Há cerca de um ano caí no golpe de um falso editor enquanto participava de um debate numa feira literária no exterior. O caso não teve maiores consequências, mas acabou virando anedota e deixou algumas lições. Tudo começou quando o funcionário da embaixada brasileira, que seria o mediador das discussões, recebeu a mim e ao Maurício de Almeida, participante da mesma programação, e nos apresentou a um figurão. Segundo o agente da diplomático, aquele homem teria imenso interesse em traduzir nossos livros.
A conversa foi rápida e logo adentramos o auditório para encontrar a sala cheia, o público interessado. Ao tomarmos assento, no entanto, o tal editor, sem ser convidado, meteu-se entre nós na mesa. Permaneceu ali todo o debate sem dizer uma palavra, apareceu nas fotografias e, tudo encerrado, evaporou como cânfora. O próprio agente diplomático nos deu o sinal de que havia sido enganado por aquele fanfarrão, cujo interesse não era dinheiro, apenas desfrutar de falso prestígio.

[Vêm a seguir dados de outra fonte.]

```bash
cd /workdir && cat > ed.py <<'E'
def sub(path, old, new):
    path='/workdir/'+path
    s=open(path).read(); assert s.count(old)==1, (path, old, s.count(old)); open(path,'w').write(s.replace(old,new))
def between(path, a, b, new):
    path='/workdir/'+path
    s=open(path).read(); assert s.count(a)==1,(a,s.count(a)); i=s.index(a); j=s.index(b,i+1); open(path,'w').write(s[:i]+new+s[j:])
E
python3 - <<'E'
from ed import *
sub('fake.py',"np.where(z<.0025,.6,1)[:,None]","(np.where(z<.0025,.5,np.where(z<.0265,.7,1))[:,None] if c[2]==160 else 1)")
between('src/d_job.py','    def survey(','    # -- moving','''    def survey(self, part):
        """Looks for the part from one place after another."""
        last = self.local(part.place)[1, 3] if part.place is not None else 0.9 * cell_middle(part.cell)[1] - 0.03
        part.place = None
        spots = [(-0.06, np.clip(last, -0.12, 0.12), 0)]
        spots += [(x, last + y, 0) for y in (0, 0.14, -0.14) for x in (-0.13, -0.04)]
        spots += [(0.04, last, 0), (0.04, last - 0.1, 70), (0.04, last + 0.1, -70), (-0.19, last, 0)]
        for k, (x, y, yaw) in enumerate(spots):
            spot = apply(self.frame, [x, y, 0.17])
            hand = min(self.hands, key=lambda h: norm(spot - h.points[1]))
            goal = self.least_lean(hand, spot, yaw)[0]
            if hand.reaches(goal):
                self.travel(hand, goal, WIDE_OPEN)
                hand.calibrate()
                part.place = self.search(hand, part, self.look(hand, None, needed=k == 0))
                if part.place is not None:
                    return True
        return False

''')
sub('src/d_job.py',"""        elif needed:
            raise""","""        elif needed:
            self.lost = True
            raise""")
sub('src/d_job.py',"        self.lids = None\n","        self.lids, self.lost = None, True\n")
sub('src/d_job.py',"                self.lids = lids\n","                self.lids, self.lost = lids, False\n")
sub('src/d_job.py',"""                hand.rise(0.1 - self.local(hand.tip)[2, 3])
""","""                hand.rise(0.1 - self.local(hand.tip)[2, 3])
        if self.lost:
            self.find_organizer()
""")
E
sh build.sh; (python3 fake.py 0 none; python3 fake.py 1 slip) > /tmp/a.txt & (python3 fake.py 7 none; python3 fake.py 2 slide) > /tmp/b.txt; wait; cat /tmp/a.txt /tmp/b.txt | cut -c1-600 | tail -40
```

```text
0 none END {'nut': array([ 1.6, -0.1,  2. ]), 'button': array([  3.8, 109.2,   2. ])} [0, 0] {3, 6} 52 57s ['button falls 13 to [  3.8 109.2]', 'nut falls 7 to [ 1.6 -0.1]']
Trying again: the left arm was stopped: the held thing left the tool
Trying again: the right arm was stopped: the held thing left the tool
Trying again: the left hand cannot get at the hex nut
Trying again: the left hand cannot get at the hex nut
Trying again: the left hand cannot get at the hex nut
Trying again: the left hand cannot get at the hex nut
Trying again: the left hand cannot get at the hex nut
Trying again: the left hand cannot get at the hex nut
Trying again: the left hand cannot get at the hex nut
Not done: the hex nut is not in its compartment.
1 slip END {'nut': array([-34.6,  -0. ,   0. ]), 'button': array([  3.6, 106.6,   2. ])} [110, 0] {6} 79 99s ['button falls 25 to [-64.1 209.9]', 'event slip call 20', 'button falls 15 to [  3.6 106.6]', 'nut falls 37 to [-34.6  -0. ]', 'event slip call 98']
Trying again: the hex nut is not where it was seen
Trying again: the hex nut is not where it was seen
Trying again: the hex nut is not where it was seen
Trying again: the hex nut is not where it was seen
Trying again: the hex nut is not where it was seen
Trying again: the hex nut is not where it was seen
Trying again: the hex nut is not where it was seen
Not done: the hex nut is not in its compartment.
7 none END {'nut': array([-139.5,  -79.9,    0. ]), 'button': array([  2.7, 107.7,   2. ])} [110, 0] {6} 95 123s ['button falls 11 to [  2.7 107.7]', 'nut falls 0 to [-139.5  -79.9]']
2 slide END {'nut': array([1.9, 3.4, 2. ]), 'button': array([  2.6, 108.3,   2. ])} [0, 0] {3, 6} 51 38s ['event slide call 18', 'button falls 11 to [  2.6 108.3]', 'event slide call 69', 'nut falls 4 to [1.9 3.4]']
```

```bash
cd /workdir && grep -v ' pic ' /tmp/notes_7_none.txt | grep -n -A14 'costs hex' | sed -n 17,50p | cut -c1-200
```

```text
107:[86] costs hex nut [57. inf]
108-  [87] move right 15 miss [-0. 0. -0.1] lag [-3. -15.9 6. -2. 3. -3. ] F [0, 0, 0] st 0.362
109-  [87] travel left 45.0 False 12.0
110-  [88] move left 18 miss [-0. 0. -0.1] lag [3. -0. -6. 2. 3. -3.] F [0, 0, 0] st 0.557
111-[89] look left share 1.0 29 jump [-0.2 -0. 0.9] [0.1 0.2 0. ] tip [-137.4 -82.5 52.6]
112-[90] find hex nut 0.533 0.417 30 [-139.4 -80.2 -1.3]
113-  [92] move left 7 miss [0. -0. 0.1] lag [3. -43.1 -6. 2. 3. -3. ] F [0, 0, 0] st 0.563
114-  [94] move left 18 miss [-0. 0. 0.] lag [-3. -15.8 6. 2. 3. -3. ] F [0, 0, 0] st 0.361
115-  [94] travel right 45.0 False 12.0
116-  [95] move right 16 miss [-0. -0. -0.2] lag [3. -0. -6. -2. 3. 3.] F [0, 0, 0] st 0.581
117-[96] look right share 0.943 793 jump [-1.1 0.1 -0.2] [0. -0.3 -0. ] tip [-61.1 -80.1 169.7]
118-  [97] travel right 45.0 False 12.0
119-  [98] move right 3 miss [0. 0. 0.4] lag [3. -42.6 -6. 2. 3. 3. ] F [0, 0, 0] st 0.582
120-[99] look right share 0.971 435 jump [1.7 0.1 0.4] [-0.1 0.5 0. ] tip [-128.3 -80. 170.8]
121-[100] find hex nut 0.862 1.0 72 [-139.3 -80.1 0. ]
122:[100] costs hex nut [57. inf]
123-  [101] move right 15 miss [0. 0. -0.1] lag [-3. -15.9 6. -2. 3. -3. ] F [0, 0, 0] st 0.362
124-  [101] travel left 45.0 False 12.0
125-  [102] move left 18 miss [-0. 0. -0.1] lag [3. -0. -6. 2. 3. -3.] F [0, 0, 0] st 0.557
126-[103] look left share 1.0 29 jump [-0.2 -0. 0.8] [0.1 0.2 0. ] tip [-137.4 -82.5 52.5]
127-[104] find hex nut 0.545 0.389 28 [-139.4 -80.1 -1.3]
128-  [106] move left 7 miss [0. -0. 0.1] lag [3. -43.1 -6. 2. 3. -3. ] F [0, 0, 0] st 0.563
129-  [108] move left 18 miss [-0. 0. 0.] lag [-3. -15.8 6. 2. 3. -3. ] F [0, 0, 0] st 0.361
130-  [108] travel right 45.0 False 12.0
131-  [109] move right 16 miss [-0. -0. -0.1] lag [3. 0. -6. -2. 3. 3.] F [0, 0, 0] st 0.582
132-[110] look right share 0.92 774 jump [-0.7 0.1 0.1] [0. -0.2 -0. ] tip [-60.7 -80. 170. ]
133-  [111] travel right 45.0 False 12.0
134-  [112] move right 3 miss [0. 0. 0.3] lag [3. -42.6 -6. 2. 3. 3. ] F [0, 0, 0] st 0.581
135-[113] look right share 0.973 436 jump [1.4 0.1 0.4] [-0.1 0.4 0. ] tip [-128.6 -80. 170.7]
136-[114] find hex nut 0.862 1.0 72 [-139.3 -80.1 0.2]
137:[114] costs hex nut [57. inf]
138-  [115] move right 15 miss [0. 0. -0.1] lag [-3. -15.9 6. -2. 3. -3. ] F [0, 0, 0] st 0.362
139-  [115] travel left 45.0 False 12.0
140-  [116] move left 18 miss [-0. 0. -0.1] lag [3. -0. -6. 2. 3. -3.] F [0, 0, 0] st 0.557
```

O episódio ganhou alguma repercussão nos bastidores da feira, provocando risos nos envolvidos na produção, à exceção do anfitrião da embaixada, desnecessariamente mortificado.
Conto aqui esse fato para mostrar como o meio literário também respira a atmosfera do show business (There's no business like show business). Geralmente é área de ar rarefeito, mas pode carregar as virações, mormaços, redemoinhos e furacões do mundo da música, do cinema etc. Às vezes tem só uma brisa enganadora, como também acontece em outras artes. Aliás, já faz alguns meses, a imprensa levantou suspeitas sobre um prêmio literário internacional que prometia maravilhas, mas que não contava com patrocinador nem estrutura. De um lado, os jornalistas insistiam que era embuste, página de internet fraudulenta, registros falsos e outros indícios, e, do outro, os supostos charlatães alinhavando justificativas. Certo é que o prêmio não levantou voo e entrou para o folclore como um marco do nonsense.
Outra coisa que sempre me chocou e que ainda me choca aqui, ali, alhures, é perceber que esse mesmo meio literário reproduz todos os vícios da sociedade, da mesma forma que os departamentos universitários, as congregações, as santas casas, os partidos e as igrejas, enfim, os clubes de carteado. Disputas de poder acirradas, misoginia, filiações, estratificações de todos os tipos, sentimentos exacerbados e ilhas, algumas de excelência. A princípio isso me desconcertou porque eu vinha de outro sonho feliz de cidade, mas logo amigos das letras desfizeram o estranhamento revelando o óbvio: que a literatura não é feita no paraíso, nem na ilha flutuante de Gulliver.
Essa descoberta, felizmente, veio acompanhada do reconhecimento de indispensáveis gestos de solidariedade profissional, que garantem em todo lugar a sobrevivência dos artistas e do seu trabalho. Algo que nos faz ver além dos elogios, das bajulações e das incompreensões. Essa compreensão do ambiente nos fortalece também no convívio com nossos próprios estranhamentos e nossas inspirações, muitas vezes indomadas, e com as paranóias e mistificações em geral.
Em meio a essa permanente tempestade, a literatura tenta sobreviver no/ao negócio, mas mantendo sua substância. O escritor é como o Louco do Tarot, alienado a caminho do abismo, enquanto lhe gritam (ele surdo) que não se precipite. E até essa figura bizarra oferece uma imagem positiva para os cartomantes: a de um elemento introspectivo e ao mesmo tempo arrojado, sempre pronto a encerrar tudo, sempre pronto a recomeçar.
A literatura é salto para quem escreve e susto para quem a acompanha roendo as unhas, apreensivo com cada movimento. E todos, mesmo os fanfarrões, têm os olhos rutilados de desejo por essa aventura.